The Thika and Chania rivers provide the town’s most dramatic natural theatre. The Fourteen Falls on the Athi River, a few kilometres from town, drop over a 27-metre natural weir in a broad cascade that the Kikuyu called Githioro — “roaring” — and that became a tourist attraction in the colonial period. The falls on the Chania at the Blue Post Hotel, where Elspeth Huxley’s family picnicked and the settler community gathered on weekends, are smaller but sit at the historical heart of the town.


Thika Today

Thika today is a city of nearly 300,000 people — the largest urban centre in Kiambu County, though the county headquarters is elsewhere. Its industries are diverse: pharmaceutical, textile, food processing, cement, and the agricultural processing that has always been its core. Three universities serve a student population that gives the town an energy its industrial exterior does not immediately suggest. The A2 highway connecting it to Nairobi — expanded and upgraded as the Thika Superhighway in 2012 — turned the 42-kilometre journey from an hour’s drive into a twenty-minute commute, effectively making Thika part of Nairobi’s extended economic geography.

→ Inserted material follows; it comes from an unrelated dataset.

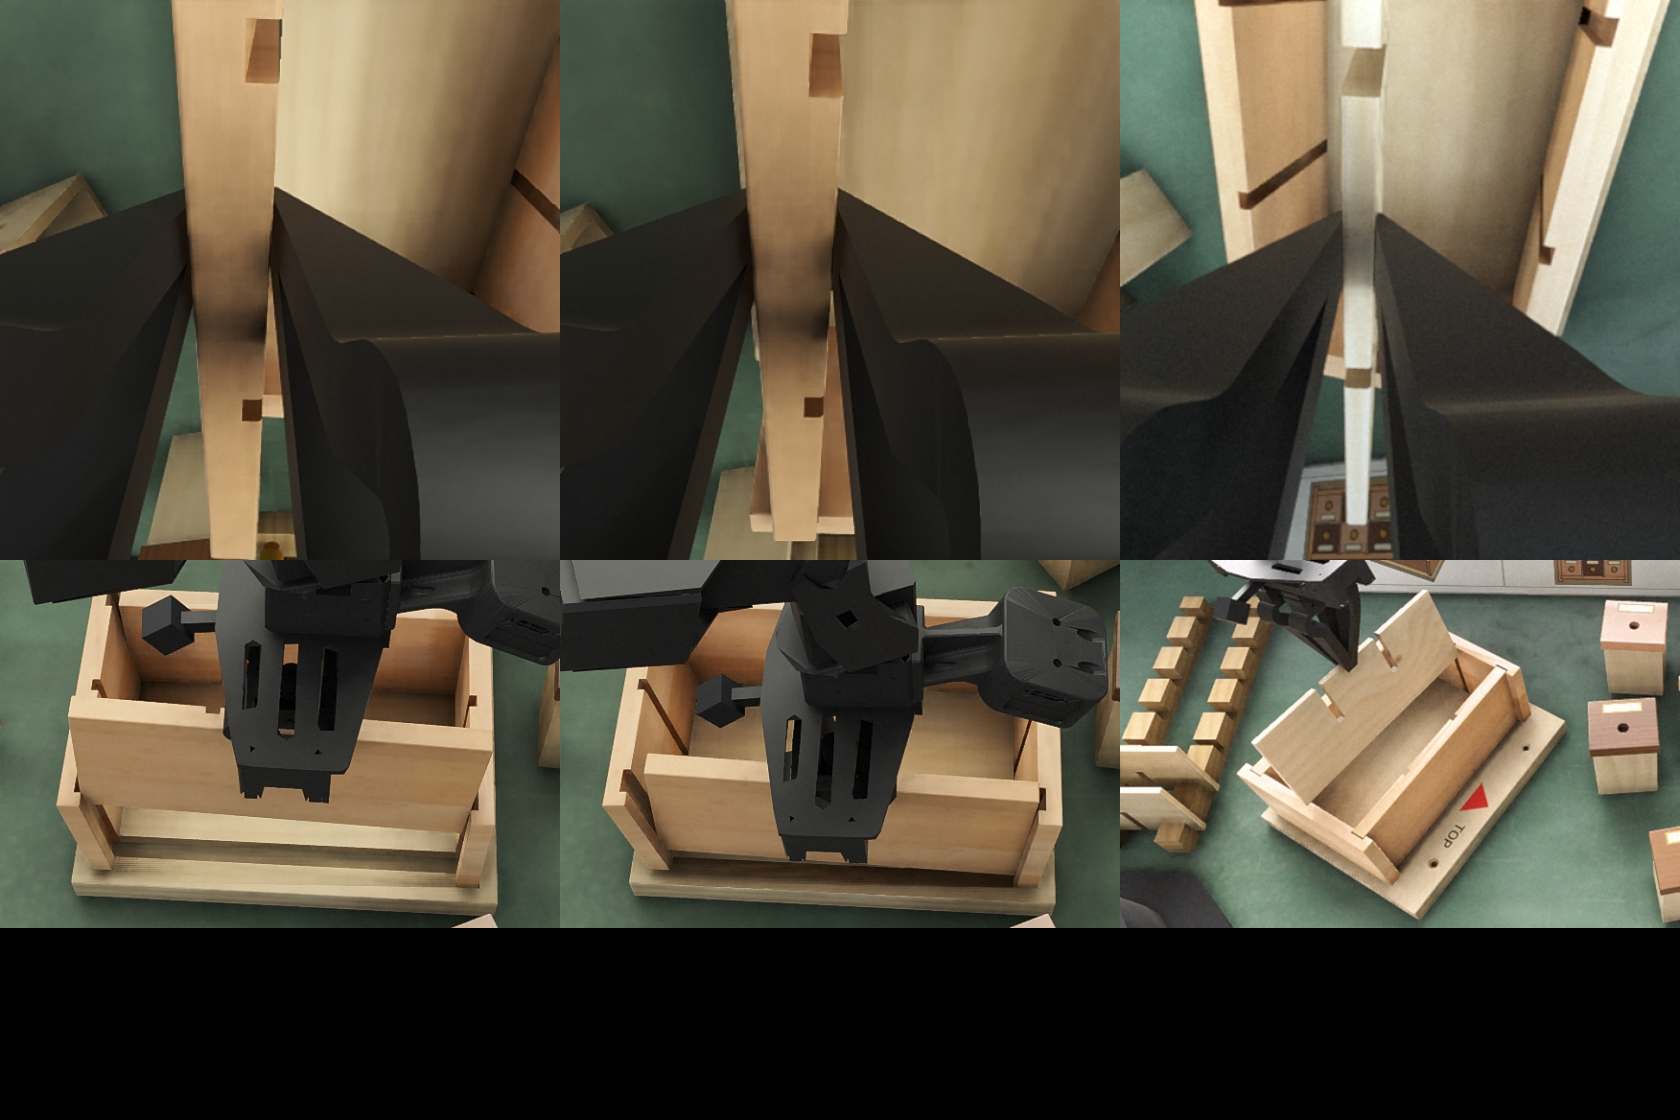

The Blue Post Hotel still stands above the Chania falls, still serving drinks to travellers who stop to hear the water. The Mugumo Gardens still marks the spot where a prophet’s tree once stood and a colonial administration once tried to prevent a prophecy from coming true. The coffee estates that Elspeth Huxley’s parents struggled to establish, and that the British colonial system built on Kikuyu land and Kikuyu labour, are now owned and farmed by the descendants of those labourers.

The flame trees — the African tulips, Spathodea campanulata, with their crimson flowers that give the town’s most famous literary title its image — still line the older roads and farm tracks. They were planted by settlers who wanted to beautify a frontier. They are still there, still flowering, indifferent to who owns the land beneath them.